Dos religiones en la misma ciudad. Religiones de distinta feligresía y culto, pero parecido nivel de devoción. Religiones que por décadas jugaron a ignorarse, aunque apenas tres kilómetros, caminables en paralelo al río Tíber, separan a la Basílica de San Pedro del Estadio Olímpico de Roma.
Por ajenos que parezcan Vaticano y futbol, su relación tiene añejos antecedentes. Hacia el año 1321, el papa Juan XXII se daba tiempo para dirimir una controversia futbolera: “A William de Spalding de la orden de Sempringham… Durante un juego de pelota y mientras él pateaba la pelota, uno de sus amigos, también llamado William, corrió en su contra y se lesionó con un cuchillo que cargaba, de forma tan severa que murió al cabo de seis días. La dispensación está concedida, ya que no hay culpa de William de Spalding quien, sintiendo profundamente la muerte de su amigo y temiendo lo que pudieran decir de él sus enemigos, ha escrito al Papa”.
Para 1521 se disputó en el Vaticano el primer partido de ese violento predecesor del futbol que era el Calcio Fiorentino y poco después los papas Clemente VII, León XI y Urbano VIII practicarían juegos consistentes en patear balones en plenos jardines de la Sede Apostólica.
Pasarían demasiados años hasta que un Santo Padre fuera genuino aficionado al futbol moderno. Juan Pablo II, cuyo pontificado coincidió con la explosión mediática del futbol, había jugado como portero en Polonia nada menos que para el equipo de una sinagoga judía de la localidad de Wadowice. Durante su papado recibiría a innumerables figuras del balón, pero estando ya muy mermado no logró reconocer al brasileño Ronaldo. “Santidad, le he traído estas dos camisetas. Una es del Inter, que es mi equipo. La otra es de la selección brasileña”, dijo el delantero, a lo que el Papa respondió con semblante confundido: “¿Entonces eres brasileño?”. Instantes más tarde, Su Santidad seguía buscando pistas y preguntó, “¿qué haces en Italia? ¿Juegas futbol?”.
Cuando el bávaro Joseph Ratzinger se convirtió en Benedicto XVI, el Bayern Munich intentó encarecidamente encontrar algún vínculo con la juventud del nuevo Papa, aunque su interés por el futbol siempre fue nulo. En repetidas ocasiones se referiría al potencial del deporte para educar y acercar (“debe convertirse cada vez más en herramienta para enseñar valores éticos y espirituales”), pero siendo el Mundial 2006 en su país, no se prestó a participar con algún mensaje directo (se publicaría una declaración suya previa al Alemania-Italia, aseverando “no tengo tiempo para esas tonterías”, la cual evidentemente no sucedió).

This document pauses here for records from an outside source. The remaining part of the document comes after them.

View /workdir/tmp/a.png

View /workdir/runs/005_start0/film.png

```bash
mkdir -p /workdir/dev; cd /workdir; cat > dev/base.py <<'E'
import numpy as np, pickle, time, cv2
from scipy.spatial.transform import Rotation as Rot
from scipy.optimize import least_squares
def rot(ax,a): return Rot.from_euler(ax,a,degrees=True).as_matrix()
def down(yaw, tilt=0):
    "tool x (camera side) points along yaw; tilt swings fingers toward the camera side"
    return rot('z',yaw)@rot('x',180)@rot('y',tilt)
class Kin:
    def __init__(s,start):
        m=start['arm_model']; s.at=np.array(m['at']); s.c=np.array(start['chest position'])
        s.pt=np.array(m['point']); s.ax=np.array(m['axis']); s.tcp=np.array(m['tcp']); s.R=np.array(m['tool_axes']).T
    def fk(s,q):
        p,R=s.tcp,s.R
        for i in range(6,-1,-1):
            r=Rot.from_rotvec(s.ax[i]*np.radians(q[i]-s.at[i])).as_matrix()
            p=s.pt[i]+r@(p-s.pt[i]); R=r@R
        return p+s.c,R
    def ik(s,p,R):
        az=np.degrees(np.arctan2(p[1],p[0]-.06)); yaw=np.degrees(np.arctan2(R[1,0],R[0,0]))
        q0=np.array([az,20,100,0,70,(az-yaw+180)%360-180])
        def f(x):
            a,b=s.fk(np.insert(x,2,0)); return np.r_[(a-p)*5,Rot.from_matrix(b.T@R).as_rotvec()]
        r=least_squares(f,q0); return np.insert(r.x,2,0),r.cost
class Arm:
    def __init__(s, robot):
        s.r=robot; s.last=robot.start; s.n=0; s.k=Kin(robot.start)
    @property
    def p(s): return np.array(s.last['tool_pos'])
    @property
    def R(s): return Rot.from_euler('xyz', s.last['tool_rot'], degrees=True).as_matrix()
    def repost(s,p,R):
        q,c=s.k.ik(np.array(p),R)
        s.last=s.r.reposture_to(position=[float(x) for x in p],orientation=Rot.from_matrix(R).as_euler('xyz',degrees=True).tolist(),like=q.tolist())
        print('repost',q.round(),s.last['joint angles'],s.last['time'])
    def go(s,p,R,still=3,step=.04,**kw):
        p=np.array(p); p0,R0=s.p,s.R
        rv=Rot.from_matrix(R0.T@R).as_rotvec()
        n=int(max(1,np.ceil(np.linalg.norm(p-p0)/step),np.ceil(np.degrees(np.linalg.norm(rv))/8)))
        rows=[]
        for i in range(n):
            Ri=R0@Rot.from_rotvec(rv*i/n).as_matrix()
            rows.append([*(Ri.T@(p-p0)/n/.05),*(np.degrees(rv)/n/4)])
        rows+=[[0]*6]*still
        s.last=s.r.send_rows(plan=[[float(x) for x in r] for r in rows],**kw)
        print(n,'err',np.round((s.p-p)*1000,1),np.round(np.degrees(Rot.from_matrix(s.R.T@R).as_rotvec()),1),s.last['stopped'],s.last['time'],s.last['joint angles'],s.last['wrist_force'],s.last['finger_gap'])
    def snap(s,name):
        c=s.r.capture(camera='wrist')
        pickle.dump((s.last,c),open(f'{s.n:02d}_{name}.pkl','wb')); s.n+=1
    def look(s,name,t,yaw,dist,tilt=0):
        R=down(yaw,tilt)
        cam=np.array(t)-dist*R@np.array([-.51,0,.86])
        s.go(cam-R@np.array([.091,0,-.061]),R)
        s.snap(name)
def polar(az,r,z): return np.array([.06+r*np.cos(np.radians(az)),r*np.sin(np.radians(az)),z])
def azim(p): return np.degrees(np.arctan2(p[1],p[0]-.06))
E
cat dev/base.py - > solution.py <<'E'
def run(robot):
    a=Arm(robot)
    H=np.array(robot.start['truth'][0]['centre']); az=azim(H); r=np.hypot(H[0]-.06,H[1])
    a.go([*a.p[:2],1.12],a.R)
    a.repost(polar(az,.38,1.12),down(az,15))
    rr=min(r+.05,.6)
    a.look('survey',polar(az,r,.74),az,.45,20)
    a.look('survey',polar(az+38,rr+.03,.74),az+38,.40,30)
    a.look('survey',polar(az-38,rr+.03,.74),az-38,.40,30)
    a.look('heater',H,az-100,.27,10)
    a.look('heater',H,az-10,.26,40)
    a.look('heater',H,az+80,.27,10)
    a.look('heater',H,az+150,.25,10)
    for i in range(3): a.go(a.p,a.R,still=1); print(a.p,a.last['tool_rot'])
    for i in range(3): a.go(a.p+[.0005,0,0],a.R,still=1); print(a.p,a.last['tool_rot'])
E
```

Sin duda, el Papa más futbolero de la historia ocupa hoy el Trono de San Pedro. El nexo de Jorge Mario Bergoglio con el club argentino San Lorenzo ya ha sido ampliamente explorado: su foto sosteniendo un uniforme y un banderín, su credencial de socio con el número 88235, su misa oficiada por el centenario de esta institución bonaerense, sus recuerdos al haber asistido al estadio Gasómetro durante la histórica temporada de coronación en 1946, sus risueños encuentros con multitud de futbolistas como recientemente Ronaldinho, la audiencia para recibir al San Lorenzo cuando conquistó su primera Copa Libertadores, su frase a un rabino argentino: “Tú representas a nuestros hermanos mayores, pero en realidad, estas por debajo de nosotros, porque le vas a Boca Juniors y yo soy de San Lorenzo, y siempre ganamos nosotros”.
El papa Francisco ha sido el mayor enlace entre esas dos religiones separadas por tres kilómetros paralelos al Tíber en Roma. Cultos vecinos que se han volteado a ver con desconfianza cuando el futbol italiano, en su afán de atender el mercado televisivo asiático, programó partidos en domingo por la mañana. Un Papa-hincha, justo cuando el balón, quién lo iba a decir, tiene más del doble de seguidores que la iglesia católica.